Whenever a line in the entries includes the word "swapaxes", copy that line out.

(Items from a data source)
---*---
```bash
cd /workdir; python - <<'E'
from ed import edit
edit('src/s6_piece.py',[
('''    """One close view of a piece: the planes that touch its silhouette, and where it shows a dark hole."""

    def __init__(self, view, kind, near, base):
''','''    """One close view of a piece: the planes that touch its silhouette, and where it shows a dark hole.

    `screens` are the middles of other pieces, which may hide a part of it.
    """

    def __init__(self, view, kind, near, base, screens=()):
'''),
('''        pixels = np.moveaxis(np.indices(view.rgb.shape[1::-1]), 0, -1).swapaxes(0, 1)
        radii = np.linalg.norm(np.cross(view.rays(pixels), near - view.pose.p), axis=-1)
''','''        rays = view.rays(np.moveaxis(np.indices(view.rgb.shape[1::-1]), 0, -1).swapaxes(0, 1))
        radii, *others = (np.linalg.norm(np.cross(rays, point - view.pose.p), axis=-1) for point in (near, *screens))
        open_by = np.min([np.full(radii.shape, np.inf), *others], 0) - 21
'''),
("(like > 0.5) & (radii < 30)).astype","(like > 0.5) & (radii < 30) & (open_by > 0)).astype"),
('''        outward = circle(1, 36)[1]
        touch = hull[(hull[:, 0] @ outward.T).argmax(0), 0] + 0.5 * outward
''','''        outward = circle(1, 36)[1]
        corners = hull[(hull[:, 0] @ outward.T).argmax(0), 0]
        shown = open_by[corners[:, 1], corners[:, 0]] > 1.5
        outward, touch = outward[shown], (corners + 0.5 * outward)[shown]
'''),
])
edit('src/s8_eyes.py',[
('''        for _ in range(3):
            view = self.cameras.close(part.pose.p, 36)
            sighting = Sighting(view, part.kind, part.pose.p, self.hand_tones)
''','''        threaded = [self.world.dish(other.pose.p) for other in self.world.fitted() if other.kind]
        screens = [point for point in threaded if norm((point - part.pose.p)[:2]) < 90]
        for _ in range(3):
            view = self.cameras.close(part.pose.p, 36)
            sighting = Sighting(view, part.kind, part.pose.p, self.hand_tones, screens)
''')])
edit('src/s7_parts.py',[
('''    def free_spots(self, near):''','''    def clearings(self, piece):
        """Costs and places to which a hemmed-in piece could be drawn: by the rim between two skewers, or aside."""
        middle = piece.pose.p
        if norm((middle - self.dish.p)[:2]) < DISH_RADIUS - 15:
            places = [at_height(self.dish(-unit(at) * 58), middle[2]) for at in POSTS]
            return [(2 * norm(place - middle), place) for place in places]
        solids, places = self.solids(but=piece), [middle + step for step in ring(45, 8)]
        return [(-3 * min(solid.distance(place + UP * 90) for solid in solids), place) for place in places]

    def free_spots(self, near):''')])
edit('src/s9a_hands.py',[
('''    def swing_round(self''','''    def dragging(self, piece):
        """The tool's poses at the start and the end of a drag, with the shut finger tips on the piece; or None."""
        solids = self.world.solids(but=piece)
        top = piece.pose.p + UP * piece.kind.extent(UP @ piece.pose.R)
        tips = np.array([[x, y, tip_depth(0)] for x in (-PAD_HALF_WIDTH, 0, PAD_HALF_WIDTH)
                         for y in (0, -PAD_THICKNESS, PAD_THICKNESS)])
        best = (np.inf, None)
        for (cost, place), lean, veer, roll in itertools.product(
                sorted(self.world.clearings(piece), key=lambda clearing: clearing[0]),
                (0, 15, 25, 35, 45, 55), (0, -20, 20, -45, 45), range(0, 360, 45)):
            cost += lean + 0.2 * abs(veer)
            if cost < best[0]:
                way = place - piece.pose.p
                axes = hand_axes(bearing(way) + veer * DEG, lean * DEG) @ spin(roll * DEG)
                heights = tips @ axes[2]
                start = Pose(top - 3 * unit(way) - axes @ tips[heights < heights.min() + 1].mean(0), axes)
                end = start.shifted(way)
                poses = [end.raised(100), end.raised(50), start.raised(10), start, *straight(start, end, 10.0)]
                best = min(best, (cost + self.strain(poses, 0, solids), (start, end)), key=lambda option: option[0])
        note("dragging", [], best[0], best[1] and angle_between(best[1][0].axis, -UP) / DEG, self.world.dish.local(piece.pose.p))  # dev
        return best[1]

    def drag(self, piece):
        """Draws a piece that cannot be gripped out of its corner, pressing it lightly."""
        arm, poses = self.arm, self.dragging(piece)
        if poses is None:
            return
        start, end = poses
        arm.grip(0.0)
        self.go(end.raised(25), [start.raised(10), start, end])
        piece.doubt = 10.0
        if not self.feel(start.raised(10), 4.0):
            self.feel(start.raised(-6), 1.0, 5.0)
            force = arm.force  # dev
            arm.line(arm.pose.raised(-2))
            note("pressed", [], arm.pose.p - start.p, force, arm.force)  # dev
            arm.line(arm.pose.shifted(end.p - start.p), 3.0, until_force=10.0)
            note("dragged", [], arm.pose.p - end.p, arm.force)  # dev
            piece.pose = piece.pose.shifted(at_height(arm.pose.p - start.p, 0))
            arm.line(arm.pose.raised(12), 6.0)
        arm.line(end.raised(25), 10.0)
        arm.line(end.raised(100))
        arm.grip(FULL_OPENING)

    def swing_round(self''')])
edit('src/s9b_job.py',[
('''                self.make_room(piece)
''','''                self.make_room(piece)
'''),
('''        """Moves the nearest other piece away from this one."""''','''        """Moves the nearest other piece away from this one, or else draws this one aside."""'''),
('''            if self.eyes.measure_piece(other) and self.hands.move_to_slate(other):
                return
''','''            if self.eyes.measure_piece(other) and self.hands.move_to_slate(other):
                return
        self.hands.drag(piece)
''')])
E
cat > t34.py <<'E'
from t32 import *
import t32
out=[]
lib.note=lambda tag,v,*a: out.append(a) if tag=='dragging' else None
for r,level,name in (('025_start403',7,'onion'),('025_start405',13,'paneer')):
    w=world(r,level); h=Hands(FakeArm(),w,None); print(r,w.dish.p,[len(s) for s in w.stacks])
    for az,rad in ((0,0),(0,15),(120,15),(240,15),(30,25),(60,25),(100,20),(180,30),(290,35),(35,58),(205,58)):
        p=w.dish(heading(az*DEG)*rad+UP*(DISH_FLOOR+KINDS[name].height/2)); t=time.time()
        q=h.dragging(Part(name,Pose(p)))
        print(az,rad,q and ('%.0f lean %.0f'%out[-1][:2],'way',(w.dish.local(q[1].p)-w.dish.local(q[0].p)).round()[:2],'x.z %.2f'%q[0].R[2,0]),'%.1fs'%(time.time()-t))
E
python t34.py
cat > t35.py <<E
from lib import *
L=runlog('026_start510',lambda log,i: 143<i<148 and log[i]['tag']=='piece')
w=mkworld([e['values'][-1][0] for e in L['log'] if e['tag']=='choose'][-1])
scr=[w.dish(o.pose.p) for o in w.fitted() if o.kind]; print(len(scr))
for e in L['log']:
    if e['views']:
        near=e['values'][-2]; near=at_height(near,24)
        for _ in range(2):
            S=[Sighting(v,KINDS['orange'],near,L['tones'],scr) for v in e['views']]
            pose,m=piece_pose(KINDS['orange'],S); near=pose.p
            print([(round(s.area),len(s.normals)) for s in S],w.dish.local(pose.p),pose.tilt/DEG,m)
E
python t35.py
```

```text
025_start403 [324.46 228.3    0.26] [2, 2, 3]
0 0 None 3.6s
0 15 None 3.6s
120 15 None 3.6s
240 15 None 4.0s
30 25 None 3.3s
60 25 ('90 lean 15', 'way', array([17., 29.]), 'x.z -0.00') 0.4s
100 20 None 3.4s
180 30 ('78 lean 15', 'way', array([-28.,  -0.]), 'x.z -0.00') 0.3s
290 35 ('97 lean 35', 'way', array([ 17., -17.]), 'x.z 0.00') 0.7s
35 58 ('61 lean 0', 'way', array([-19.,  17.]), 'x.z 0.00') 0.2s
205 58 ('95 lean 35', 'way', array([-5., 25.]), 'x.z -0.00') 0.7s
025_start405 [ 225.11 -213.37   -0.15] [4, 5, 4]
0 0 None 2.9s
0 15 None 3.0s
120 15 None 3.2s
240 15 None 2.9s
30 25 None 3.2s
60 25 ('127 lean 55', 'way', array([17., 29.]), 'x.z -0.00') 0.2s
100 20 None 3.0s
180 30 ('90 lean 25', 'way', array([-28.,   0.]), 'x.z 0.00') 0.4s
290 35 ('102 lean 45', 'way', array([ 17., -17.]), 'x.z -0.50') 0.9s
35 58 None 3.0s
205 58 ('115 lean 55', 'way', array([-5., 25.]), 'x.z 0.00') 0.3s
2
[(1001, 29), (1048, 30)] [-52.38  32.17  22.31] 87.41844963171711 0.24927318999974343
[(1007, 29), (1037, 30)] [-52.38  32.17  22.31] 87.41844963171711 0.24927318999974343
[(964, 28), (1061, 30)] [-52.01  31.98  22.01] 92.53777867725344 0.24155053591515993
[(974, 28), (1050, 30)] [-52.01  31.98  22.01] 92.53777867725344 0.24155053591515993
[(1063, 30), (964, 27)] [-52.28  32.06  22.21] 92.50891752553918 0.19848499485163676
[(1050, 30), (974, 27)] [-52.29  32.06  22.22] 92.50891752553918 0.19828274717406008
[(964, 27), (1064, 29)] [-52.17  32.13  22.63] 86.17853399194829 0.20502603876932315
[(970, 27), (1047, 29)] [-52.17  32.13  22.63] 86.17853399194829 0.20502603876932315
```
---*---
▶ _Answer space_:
('''        pixels = np.moveaxis(np.indices(view.rgb.shape[1::-1]), 0, -1).swapaxes(0, 1)
''','''        rays = view.rays(np.moveaxis(np.indices(view.rgb.shape[1::-1]), 0, -1).swapaxes(0, 1))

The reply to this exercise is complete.